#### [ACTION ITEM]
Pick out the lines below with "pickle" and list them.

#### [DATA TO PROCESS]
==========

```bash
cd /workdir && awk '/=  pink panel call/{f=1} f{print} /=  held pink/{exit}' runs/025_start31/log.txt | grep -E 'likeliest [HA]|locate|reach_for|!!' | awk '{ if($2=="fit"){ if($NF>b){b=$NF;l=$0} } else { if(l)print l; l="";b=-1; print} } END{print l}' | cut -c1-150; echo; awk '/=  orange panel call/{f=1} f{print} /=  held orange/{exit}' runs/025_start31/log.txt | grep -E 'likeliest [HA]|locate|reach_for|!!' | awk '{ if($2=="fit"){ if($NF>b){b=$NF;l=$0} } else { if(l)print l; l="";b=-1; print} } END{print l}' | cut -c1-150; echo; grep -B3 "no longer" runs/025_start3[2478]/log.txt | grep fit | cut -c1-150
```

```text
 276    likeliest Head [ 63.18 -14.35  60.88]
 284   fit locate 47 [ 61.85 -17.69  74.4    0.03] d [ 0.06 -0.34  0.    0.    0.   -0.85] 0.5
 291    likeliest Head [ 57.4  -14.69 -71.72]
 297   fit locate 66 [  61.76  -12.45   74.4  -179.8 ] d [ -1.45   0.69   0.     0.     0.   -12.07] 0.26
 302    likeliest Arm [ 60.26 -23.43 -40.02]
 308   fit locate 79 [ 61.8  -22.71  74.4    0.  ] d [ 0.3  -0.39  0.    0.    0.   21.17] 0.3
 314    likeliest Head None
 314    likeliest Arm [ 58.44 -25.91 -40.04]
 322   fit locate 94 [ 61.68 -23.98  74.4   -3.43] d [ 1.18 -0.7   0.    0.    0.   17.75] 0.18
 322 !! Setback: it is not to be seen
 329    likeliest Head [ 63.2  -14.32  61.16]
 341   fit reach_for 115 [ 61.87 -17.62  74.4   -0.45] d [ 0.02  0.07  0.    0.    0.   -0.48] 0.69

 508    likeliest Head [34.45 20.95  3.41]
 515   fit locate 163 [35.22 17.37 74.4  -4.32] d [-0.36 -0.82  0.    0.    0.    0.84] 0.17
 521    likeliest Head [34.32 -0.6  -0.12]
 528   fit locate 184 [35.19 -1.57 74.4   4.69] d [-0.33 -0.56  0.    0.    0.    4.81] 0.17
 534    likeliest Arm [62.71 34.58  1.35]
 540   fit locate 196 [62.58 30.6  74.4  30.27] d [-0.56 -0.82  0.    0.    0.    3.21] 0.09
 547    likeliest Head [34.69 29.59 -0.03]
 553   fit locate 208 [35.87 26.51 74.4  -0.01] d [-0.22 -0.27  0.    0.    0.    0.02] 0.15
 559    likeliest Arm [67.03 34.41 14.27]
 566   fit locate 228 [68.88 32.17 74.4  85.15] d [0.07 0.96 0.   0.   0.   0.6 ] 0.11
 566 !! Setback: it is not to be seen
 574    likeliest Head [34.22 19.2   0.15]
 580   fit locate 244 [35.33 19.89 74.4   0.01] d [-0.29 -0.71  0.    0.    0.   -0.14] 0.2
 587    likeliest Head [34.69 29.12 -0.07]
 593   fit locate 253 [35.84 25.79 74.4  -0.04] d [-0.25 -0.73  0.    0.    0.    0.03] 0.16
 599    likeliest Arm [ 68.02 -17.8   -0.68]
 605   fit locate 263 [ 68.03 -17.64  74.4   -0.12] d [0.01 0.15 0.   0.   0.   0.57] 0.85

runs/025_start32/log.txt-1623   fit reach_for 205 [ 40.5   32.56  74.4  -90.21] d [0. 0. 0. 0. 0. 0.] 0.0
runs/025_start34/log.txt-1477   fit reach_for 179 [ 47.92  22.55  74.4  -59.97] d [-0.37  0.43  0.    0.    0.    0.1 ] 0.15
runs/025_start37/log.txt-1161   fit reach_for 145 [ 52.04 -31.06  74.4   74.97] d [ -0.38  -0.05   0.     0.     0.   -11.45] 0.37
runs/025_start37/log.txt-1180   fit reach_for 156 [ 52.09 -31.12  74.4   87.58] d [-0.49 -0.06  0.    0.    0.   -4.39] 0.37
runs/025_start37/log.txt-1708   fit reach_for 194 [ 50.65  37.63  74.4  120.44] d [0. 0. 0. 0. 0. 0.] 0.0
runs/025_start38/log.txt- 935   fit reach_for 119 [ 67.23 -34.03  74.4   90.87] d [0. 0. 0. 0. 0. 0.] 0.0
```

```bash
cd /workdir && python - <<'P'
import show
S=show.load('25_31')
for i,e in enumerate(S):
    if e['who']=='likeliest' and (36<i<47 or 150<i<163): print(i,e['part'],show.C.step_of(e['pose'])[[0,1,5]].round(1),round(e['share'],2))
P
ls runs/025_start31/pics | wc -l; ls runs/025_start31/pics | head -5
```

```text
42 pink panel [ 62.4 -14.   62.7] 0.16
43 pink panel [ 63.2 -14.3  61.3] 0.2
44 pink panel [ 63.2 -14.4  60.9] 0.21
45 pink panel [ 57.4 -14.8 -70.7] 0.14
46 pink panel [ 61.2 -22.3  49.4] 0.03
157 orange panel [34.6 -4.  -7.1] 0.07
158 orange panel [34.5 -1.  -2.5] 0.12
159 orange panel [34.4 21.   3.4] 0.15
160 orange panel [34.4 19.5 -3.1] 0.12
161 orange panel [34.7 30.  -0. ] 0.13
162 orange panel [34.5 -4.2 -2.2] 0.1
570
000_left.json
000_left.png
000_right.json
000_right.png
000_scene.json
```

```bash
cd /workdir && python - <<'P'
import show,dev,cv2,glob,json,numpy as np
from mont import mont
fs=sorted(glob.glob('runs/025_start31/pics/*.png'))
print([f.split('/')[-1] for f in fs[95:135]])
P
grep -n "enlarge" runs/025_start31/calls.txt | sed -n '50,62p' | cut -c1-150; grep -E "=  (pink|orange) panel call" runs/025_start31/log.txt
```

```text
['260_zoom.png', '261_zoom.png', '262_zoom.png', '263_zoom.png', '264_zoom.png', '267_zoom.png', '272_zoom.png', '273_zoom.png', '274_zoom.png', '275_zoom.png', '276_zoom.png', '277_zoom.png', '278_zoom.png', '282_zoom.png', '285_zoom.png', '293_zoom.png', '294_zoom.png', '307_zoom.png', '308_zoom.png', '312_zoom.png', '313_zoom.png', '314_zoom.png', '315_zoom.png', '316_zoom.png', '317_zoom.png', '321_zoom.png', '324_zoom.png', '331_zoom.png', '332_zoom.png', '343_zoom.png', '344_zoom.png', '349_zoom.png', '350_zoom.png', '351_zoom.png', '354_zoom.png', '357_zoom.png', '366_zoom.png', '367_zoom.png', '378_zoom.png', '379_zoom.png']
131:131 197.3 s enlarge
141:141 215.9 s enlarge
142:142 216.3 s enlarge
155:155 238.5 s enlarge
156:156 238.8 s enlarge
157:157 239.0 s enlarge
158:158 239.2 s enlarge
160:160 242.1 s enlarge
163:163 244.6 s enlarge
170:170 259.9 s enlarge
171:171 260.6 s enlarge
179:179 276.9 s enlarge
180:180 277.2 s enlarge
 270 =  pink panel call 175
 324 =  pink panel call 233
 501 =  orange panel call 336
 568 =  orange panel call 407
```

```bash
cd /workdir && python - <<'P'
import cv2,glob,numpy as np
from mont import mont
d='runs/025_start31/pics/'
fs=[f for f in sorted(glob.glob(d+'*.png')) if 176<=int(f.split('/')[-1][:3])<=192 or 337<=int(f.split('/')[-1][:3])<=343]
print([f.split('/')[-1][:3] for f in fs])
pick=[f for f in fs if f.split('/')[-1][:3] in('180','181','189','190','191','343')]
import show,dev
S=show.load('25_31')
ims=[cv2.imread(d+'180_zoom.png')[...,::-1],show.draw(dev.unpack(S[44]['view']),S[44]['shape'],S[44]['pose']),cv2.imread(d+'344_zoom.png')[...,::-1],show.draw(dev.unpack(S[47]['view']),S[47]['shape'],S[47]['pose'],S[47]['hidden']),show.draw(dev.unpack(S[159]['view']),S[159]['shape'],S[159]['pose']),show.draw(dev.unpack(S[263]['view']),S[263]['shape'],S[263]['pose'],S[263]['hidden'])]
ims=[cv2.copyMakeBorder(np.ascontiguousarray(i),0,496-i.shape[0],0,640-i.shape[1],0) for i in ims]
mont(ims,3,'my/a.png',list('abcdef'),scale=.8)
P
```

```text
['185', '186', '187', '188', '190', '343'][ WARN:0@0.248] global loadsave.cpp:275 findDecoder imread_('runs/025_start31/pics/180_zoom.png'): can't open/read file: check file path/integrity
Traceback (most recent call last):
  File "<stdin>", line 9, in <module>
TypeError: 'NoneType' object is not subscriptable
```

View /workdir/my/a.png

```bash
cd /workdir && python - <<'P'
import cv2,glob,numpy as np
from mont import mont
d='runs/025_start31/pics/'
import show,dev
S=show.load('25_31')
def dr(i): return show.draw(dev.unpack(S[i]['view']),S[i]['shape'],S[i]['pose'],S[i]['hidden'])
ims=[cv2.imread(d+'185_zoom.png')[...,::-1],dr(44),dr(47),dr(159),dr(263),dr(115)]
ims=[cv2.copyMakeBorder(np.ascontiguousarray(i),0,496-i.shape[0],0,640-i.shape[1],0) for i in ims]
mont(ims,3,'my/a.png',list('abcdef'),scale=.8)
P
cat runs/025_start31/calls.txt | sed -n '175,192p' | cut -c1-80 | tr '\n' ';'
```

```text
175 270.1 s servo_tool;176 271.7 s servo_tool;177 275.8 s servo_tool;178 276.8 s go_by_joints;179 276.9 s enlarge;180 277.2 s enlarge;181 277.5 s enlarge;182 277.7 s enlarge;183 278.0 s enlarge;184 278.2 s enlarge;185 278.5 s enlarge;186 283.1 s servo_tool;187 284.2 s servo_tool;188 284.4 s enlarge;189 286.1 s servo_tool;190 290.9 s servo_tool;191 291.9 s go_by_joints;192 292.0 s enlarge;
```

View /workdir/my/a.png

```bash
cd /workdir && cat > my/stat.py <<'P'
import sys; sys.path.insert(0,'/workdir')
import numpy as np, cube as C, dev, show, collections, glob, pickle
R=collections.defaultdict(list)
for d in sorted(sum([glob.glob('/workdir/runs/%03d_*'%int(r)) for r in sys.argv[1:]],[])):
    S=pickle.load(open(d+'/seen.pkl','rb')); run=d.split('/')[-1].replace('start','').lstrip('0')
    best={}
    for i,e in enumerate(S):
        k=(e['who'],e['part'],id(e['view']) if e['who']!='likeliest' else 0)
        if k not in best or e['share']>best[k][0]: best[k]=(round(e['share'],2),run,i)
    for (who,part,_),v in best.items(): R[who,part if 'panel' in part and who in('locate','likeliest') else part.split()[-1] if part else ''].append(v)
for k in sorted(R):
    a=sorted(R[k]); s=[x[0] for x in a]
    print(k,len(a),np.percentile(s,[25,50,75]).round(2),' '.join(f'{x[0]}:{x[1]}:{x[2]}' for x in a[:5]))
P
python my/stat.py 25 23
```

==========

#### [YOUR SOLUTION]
import numpy as np, cube as C, dev, show, collections, glob, pickle
    S=pickle.load(open(d+'/seen.pkl','rb')); run=d.split('/')[-1].replace('start','').lstrip('0')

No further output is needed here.